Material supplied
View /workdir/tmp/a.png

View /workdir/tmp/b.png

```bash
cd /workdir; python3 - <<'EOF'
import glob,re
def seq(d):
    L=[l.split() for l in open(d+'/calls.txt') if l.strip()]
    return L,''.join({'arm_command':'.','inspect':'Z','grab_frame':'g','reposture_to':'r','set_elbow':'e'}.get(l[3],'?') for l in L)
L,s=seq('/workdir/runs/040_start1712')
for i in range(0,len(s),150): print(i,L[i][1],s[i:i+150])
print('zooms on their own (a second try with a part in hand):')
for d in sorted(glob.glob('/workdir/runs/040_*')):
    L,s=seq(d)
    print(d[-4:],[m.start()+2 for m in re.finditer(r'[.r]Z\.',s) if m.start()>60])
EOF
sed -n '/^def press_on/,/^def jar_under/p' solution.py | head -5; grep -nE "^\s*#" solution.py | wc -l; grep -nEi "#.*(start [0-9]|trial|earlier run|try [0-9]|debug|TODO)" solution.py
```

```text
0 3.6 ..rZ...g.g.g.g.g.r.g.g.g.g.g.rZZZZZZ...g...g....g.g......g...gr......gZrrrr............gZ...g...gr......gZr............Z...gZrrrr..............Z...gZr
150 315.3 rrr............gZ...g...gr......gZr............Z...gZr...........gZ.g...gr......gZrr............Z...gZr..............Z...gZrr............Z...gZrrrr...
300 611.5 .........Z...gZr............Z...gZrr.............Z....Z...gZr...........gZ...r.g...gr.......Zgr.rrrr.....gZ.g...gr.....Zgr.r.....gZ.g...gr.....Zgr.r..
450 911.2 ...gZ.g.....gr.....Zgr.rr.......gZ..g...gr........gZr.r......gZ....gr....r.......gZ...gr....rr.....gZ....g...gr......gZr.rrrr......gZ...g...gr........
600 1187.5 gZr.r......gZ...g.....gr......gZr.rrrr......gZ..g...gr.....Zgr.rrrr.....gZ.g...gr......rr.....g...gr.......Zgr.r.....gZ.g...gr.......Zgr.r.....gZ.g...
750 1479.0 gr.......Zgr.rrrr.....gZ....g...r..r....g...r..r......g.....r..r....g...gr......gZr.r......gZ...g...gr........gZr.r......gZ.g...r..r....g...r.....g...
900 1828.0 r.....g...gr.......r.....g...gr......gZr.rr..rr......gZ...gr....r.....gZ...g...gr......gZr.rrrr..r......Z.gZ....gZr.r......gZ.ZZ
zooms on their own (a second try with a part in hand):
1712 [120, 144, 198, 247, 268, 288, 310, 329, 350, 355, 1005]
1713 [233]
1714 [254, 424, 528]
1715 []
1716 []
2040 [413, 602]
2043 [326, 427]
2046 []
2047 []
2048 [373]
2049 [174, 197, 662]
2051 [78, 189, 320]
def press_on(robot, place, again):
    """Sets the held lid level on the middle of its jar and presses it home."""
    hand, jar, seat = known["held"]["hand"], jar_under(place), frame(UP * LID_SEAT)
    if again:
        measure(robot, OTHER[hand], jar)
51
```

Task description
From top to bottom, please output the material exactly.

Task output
View /workdir/tmp/a.png

View /workdir/tmp/b.png

```bash
cd /workdir; python3 - <<'EOF'
import glob,re
def seq(d):
    L=[l.split() for l in open(d+'/calls.txt') if l.strip()]
    return L,''.join({'arm_command':'.','inspect':'Z','grab_frame':'g','reposture_to':'r','set_elbow':'e'}.get(l[3],'?') for l in L)
L,s=seq('/workdir/runs/040_start1712')
for i in range(0,len(s),150): print(i,L[i][1],s[i:i+150])
print('zooms on their own (a second try with a part in hand):')
for d in sorted(glob.glob('/workdir/runs/040_*')):
    L,s=seq(d)
    print(d[-4:],[m.start()+2 for m in re.finditer(r'[.r]Z\.',s) if m.start()>60])
EOF
sed -n '/^def press_on/,/^def jar_under/p' solution.py | head -5; grep -nE "^\s*#" solution.py | wc -l; grep -nEi "#.*(start [0-9]|trial|earlier run|try [0-9]|debug|TODO)" solution.py
```

```text
0 3.6 ..rZ...g.g.g.g.g.r.g.g.g.g.g.rZZZZZZ...g...g....g.g......g...gr......gZrrrr............gZ...g...gr......gZr............Z...gZrrrr..............Z...gZr
150 315.3 rrr............gZ...g...gr......gZr............Z...gZr...........gZ.g...gr......gZrr............Z...gZr..............Z...gZrr............Z...gZrrrr...
300 611.5 .........Z...gZr............Z...gZrr.............Z....Z...gZr...........gZ...r.g...gr.......Zgr.rrrr.....gZ.g...gr.....Zgr.r.....gZ.g...gr.....Zgr.r..
450 911.2 ...gZ.g.....gr.....Zgr.rr.......gZ..g...gr........gZr.r......gZ....gr....r.......gZ...gr....rr.....gZ....g...gr......gZr.rrrr......gZ...g...gr........
600 1187.5 gZr.r......gZ...g.....gr......gZr.rrrr......gZ..g...gr.....Zgr.rrrr.....gZ.g...gr......rr.....g...gr.......Zgr.r.....gZ.g...gr.......Zgr.r.....gZ.g...
750 1479.0 gr.......Zgr.rrrr.....gZ....g...r..r....g...r..r......g.....r..r....g...gr......gZr.r......gZ...g...gr........gZr.r......gZ.g...r..r....g...r.....g...
900 1828.0 r.....g...gr.......r.....g...gr......gZr.rr..rr......gZ...gr....r.....gZ...g...gr......gZr.rrrr..r......Z.gZ....gZr.r......gZ.ZZ
zooms on their own (a second try with a part in hand):
1712 [120, 144, 198, 247, 268, 288, 310, 329, 350, 355, 1005]
1713 [233]
1714 [254, 424, 528]
1715 []
1716 []
2040 [413, 602]
2043 [326, 427]
2046 []
2047 []
2048 [373]
2049 [174, 197, 662]
2051 [78, 189, 320]
def press_on(robot, place, again):
    """Sets the held lid level on the middle of its jar and presses it home."""
    hand, jar, seat = known["held"]["hand"], jar_under(place), frame(UP * LID_SEAT)
    if again:
        measure(robot, OTHER[hand], jar)
51
```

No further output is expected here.